Historical Stuff and all that Jazz…
The Giants Causeway is a bizarre rock formation located on the coast of Northern Ireland in County Antrim. It is created from forty thousand hexagonal (and I mean perfectly hexagonal- but apparently some are five-sided!) basalt rock pillars. These pillars are all of different sizes and look almost like stairs leading somewhere, but they don’t! How dull, you may indeed think. I mean, really, how exciting can a rock formation be? But the Giants Causeway really must be seen to be believed. From the seventeenth century the Giants Causeway became know informally as the Eighth wonder of the world, such is it’s magnitude. Apparently when the causeway was first discovered there was much debate as to whether it was a natural phenomenon, or made by men with pick axes! Although the origin is thought to have been volcanic activity in county Antrim sixty million years ago. In 1963 the causeway was taken over by the National Trust, and remains so today.

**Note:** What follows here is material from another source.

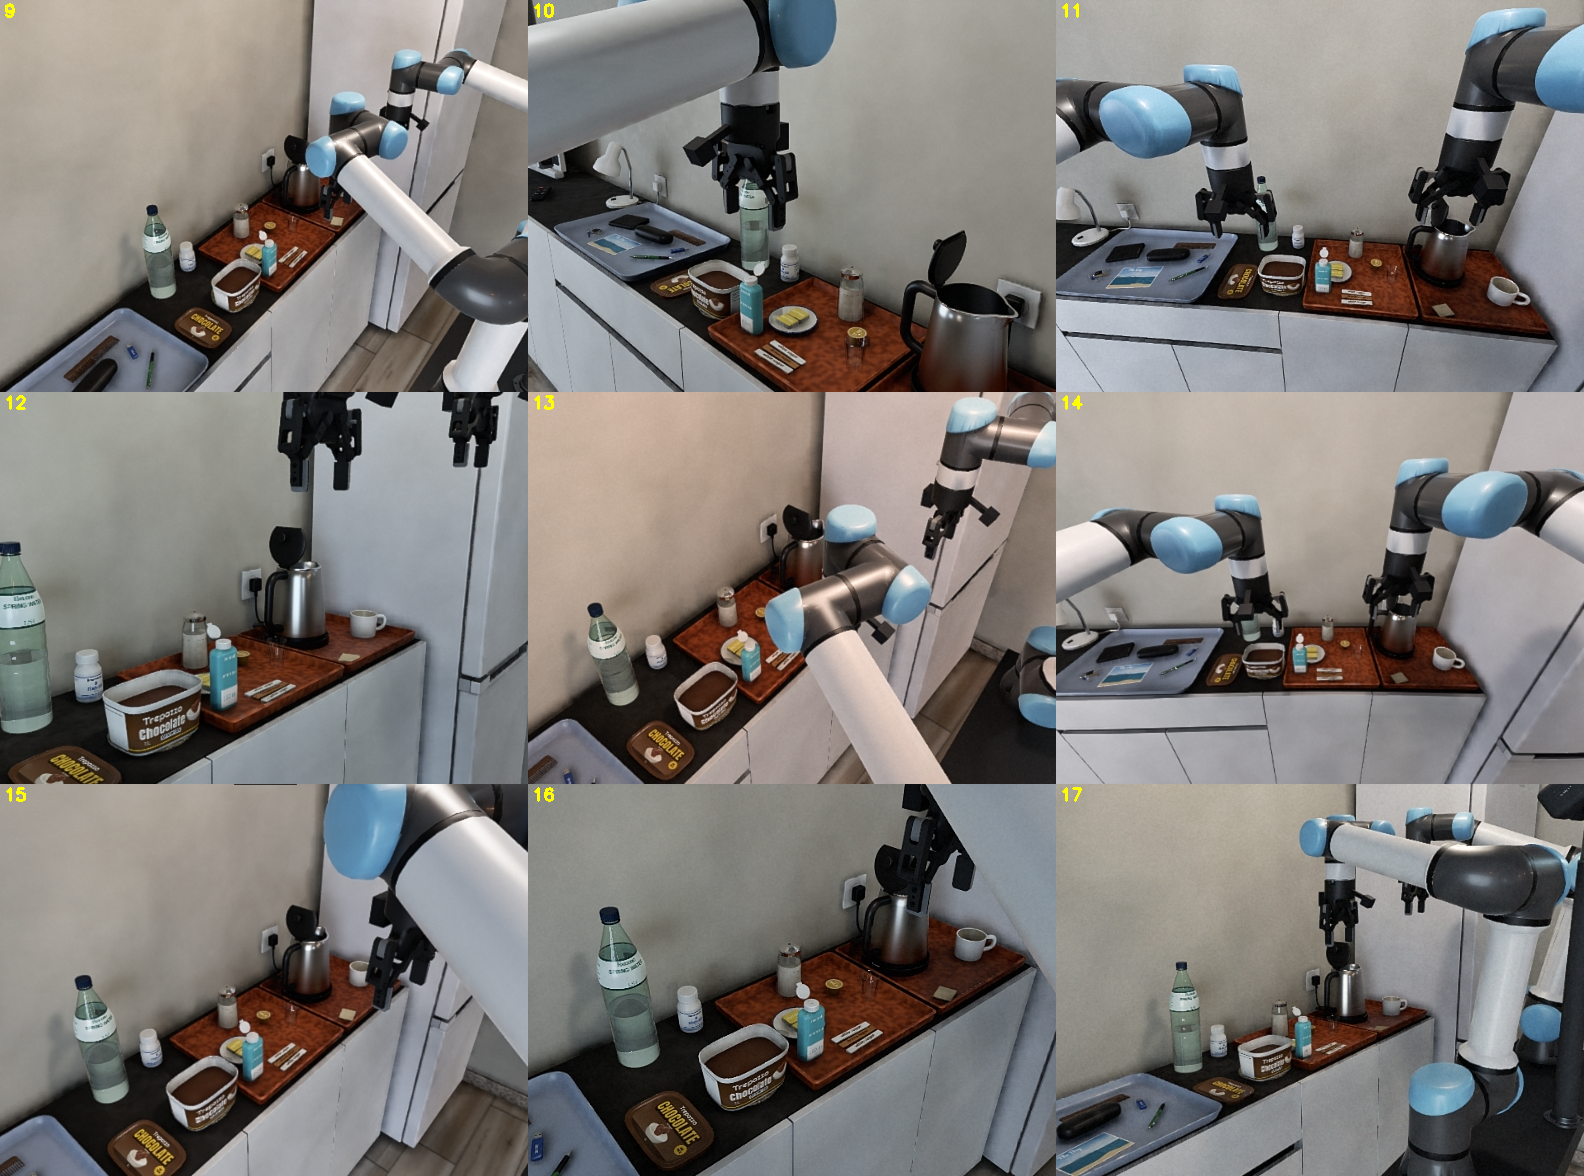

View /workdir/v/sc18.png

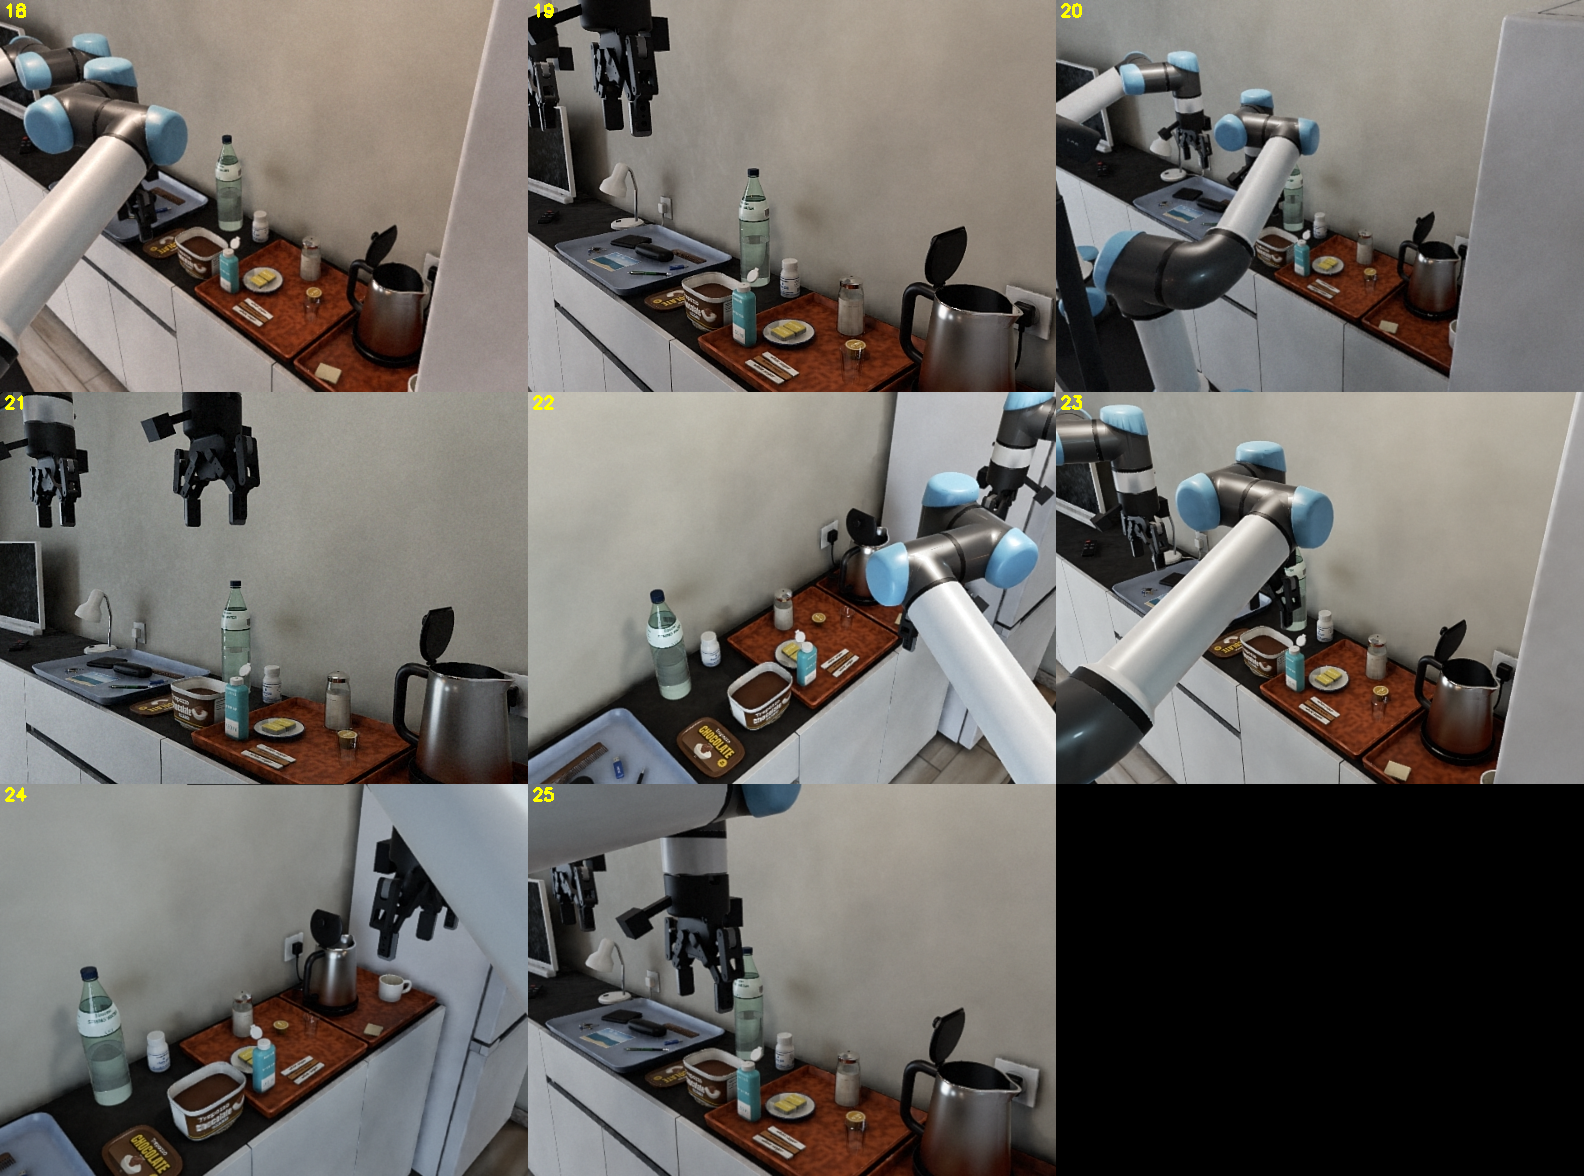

When you arrive at the Causeway you will be asked for £5 to park your car! I objected to this the last time that I went, but to no avail. Personally, £5 per car seems ridiculous to me, but that’s the cost. However, you will not encounter any other entrance fees. Once you park you wander up to the Tourist shop. Here you will find a minefield of tacky “my mate went to the Giants Causeway and all I got was this lousy pen” stuff. But some of the photography and Celtic crafts on sale here are worth looking at. If you leave the shop you’ll find yourself on the path down to the rocks. This is a long path, and even if you think that it’s a lovely sunny day, you should pack a raincoat, as weather here changes before you realise it!
If you’re unfit like me, the walk will be a nightmare! But the landscape surrounding you is breathtaking enough to let you forget about it! Rugged cliffs and rolling waves are everywhere around you. Be careful if you’re walking along the path, as it’s quite narrow and at 15 minute intervals everyone will be forced to the side as the small coach (mainly used by old folks and those with kiddies) ferries people up and down to the rocks. The Causeway is huge, and I have to admit that I personally have never been able to see every part of it. My legs get much too tired! But let me tell you a story…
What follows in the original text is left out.